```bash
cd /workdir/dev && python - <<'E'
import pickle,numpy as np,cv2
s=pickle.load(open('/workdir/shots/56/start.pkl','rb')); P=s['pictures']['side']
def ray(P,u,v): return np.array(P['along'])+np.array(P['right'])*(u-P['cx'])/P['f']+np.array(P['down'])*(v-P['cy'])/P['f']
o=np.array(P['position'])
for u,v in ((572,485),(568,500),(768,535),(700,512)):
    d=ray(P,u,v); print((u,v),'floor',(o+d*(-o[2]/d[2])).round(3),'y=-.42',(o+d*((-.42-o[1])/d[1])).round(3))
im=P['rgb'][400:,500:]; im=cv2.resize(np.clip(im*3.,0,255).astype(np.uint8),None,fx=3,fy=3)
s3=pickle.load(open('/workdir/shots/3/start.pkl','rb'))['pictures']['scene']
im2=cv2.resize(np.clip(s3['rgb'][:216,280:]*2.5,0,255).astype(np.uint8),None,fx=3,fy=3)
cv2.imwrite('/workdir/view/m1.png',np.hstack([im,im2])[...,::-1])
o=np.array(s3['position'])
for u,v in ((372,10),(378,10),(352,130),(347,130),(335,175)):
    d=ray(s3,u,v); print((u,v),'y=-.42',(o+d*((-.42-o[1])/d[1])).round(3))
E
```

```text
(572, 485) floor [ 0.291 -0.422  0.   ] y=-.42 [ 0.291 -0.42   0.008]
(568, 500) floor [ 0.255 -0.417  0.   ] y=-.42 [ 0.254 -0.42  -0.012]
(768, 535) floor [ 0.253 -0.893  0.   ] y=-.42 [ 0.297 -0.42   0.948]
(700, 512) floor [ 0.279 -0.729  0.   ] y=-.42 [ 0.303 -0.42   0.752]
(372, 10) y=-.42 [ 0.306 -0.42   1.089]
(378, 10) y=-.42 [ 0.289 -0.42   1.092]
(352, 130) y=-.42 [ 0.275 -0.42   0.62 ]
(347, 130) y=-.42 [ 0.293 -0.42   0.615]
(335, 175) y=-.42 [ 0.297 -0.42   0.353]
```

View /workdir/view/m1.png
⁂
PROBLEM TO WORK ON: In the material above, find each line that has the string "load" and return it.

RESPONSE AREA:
s=pickle.load(open('/workdir/shots/56/start.pkl','rb')); P=s['pictures']['side']
s3=pickle.load(open('/workdir/shots/3/start.pkl','rb'))['pictures']['scene']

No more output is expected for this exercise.